Rep: Qommarria Rostanti/ Red: Andi Nur Aminah
CSR (ilustrasi).
Foto: indiacsr.in
CSR (ilustrasi).

REPUBLIKA.CO.ID, JAKARTA -- Pembuatan peraturan daerah tentang tanggung jawab sosial perusahaan (TJSP) atau Perda CSR dinilai bukan untuk memfasilitasi dan menguatkan praktik CSR. Melainkan untuk menjadikan CSR sebagai dana alternatif pembangunan daerah. Melalui Perda CSR, pemerintah daerah mengarahkan program CSR perusahaan untuk mendanai program-program daerah, khususnya pembangunan infrastruktur.

"Selain tidak berdampak positif bagi praktik CSR, perda ini juga berpotensi menciptakan ekonomi biaya tinggi dan menghambat iklim investasi di daerah," ujar peneliti Public Interest Reserch Advocacy Center (Pirac) Hamid Abidin, Rabu (14/12).

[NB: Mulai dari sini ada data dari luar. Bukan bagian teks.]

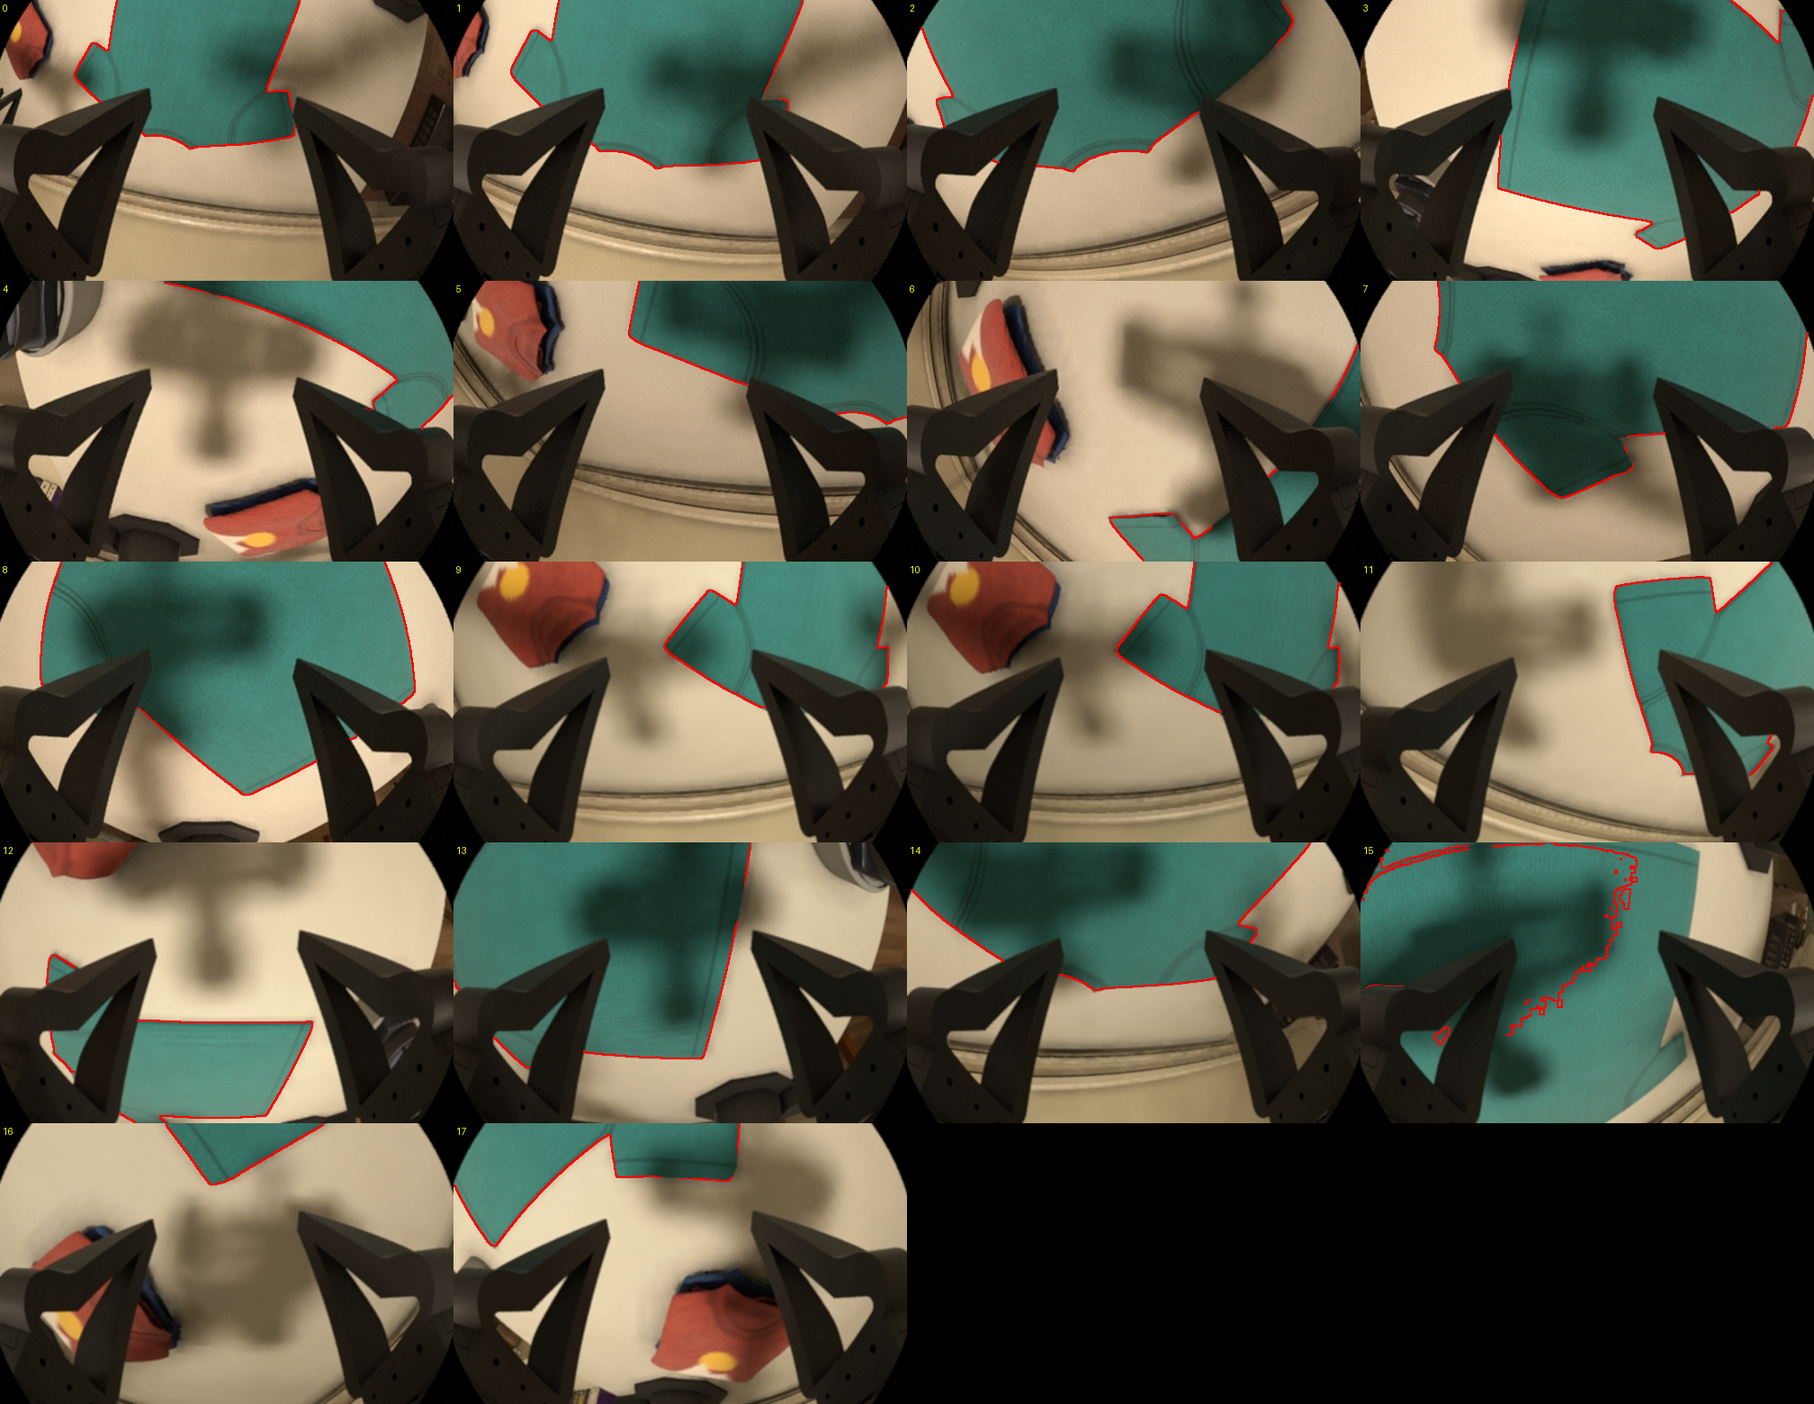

Hasil riset Pirac menunjukkan bahwa dalam lima tahun terakhir, puluhan Perda CSR disahkan di berbagai daerah di Indonesia. Pirac mencatat 90 perda CSR sudah disahkan yang tersebar di 15 provinsi, 59 kabupaten dan 16 kotamadya.

Jumlah perda CSR ini dipastikan akan terus bertambah karena 35 daerah lainnya saat ini sedang menyelesakan pembahasan raperda CSR. Tim peneliti Pirac, Hamid mengatakan, menemukan penyimpangan atau ketidaksesuaian isi perda dengan undang-undang peraturan pemerintah mengenai CSR yang dijadikan acuan.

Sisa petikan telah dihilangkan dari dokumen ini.